Black Friday Tricks of the Trade

The Wall Street Journal: “Instead of copying Amazon.com Inc.’s playbook, retailers such as Wal-Mart Stores Inc. and Target Corp. are coming up with new tricks to maximize sales ahead of Black Friday … In the months leading up to the holiday, Target has shifted away from ‘up and down’ pricing moves, streamlining the number of promotions to focus only on ‘impactful’ sales … The company has also reduced the phrases it uses for discounts from 28 last year to seven, dropping language like ‘weekly wow’ and ‘as advertised’ … It is also offering extra incentives to its loyalty card holders, such as early access to Black Friday promotions.”

“Wal-Mart, which has long emphasized an ‘everyday low price’ message, has been experimenting with a new online system, which at times results in higher prices online than in stores for goods that would otherwise be unprofitable to ship.
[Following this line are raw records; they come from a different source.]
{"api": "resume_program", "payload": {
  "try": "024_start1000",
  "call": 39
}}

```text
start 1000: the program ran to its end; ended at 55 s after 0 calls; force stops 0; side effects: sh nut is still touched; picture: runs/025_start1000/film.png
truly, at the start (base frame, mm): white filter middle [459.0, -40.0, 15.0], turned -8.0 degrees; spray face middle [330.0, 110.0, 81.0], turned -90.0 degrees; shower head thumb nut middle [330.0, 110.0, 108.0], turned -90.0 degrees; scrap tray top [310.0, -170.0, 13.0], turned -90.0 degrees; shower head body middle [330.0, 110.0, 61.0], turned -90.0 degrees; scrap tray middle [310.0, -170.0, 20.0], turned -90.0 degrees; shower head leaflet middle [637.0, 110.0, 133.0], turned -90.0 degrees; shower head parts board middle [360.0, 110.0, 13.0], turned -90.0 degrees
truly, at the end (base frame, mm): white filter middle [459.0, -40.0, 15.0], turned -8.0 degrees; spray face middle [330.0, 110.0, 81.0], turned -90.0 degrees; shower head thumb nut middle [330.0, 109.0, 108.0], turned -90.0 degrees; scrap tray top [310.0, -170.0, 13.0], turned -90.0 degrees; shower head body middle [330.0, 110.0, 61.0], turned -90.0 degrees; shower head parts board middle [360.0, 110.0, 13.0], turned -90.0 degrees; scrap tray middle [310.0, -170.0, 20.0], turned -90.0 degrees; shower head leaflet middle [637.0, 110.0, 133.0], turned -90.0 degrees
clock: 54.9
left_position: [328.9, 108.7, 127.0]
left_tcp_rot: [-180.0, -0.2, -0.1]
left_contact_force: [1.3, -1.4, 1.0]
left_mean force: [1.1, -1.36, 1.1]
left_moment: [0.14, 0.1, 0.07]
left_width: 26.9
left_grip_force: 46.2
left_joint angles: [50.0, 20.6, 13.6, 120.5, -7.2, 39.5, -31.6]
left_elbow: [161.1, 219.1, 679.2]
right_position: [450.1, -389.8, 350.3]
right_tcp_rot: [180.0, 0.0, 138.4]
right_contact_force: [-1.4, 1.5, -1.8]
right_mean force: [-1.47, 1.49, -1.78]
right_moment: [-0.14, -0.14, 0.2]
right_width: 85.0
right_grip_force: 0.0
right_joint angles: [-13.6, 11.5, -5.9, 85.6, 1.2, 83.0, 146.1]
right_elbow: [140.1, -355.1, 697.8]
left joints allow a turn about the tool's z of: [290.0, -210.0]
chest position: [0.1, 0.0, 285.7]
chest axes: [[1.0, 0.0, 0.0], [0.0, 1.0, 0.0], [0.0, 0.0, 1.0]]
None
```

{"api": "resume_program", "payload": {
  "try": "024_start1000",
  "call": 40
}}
Some product listings on its website now indicate an ‘online’ and ‘in the store’ price … The Bentonville, Ark., retailer said it would sell more exclusive products this holiday as compared with last year.”

“For the first time, Best Buy Co. offered hundreds of Black Friday deals on TVs and other devices in early November in hopes of driving sales before the competition heats up. The electronics giant has a price-matching guarantee, but the offer doesn’t apply to items on sale Thanksgiving through Monday.”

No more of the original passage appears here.